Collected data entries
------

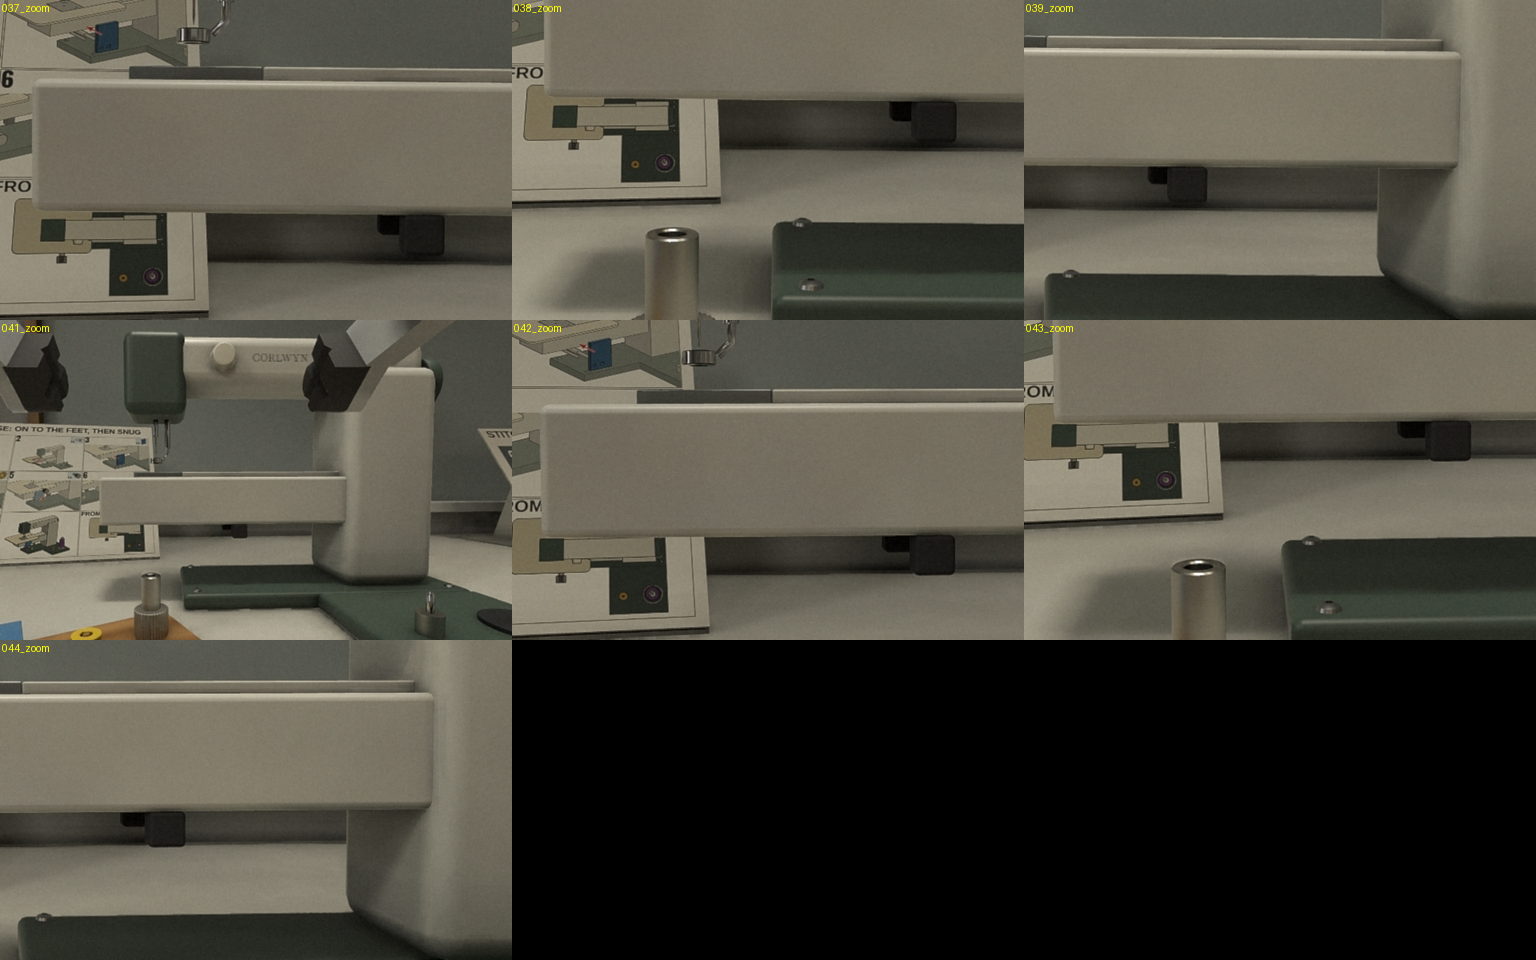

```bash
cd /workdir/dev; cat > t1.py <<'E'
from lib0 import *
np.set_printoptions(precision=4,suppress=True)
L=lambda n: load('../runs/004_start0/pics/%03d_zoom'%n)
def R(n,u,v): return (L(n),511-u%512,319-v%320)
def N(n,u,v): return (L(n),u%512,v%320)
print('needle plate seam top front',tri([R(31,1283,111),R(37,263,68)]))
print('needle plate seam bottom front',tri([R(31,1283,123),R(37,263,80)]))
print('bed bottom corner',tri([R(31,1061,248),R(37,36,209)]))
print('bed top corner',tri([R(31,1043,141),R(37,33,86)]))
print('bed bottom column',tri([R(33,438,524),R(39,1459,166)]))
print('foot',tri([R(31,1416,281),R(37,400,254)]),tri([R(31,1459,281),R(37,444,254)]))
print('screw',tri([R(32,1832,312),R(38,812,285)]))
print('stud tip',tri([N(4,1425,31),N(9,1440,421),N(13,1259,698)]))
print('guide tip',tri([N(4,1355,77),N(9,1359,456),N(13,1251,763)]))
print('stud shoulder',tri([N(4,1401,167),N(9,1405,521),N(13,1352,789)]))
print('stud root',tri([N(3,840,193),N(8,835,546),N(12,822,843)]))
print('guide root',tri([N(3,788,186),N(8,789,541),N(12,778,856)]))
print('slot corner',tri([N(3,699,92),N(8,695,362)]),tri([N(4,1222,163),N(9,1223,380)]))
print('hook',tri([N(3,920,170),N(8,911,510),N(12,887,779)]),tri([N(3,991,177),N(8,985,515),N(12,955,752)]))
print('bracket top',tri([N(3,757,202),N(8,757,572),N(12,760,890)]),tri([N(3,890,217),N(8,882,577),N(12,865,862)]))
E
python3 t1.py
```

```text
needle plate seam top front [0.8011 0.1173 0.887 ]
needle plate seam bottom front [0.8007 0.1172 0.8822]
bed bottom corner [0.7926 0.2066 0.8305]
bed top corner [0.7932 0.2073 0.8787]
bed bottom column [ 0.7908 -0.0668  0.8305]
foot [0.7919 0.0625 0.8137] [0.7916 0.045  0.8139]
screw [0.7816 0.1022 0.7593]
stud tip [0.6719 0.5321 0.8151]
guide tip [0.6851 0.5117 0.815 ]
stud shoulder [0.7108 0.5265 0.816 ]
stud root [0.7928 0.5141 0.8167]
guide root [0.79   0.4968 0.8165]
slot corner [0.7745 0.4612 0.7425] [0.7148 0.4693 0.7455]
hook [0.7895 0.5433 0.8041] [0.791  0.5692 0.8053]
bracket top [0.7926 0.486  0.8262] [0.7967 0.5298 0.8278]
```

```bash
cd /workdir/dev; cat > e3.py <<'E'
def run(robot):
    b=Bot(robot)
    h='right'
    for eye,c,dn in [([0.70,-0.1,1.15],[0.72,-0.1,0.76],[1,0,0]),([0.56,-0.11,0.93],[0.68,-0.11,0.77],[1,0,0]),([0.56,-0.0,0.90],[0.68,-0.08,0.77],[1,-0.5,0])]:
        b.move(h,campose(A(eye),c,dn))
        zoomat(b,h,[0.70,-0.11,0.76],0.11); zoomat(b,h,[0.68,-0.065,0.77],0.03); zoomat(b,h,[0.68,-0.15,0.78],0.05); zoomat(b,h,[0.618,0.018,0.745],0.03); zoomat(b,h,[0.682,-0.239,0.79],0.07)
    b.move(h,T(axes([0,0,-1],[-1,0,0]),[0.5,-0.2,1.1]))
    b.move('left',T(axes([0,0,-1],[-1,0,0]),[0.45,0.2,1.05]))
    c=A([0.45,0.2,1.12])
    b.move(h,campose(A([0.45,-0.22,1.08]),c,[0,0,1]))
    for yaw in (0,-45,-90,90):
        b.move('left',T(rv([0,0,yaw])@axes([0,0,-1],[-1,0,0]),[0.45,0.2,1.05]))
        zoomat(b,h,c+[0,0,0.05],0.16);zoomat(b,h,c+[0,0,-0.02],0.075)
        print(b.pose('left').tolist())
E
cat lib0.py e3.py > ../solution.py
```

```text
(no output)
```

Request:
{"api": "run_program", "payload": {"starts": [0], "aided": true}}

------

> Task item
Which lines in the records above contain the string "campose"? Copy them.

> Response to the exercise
        b.move(h,campose(A(eye),c,dn))
    b.move(h,campose(A([0.45,-0.22,1.08]),c,[0,0,1]))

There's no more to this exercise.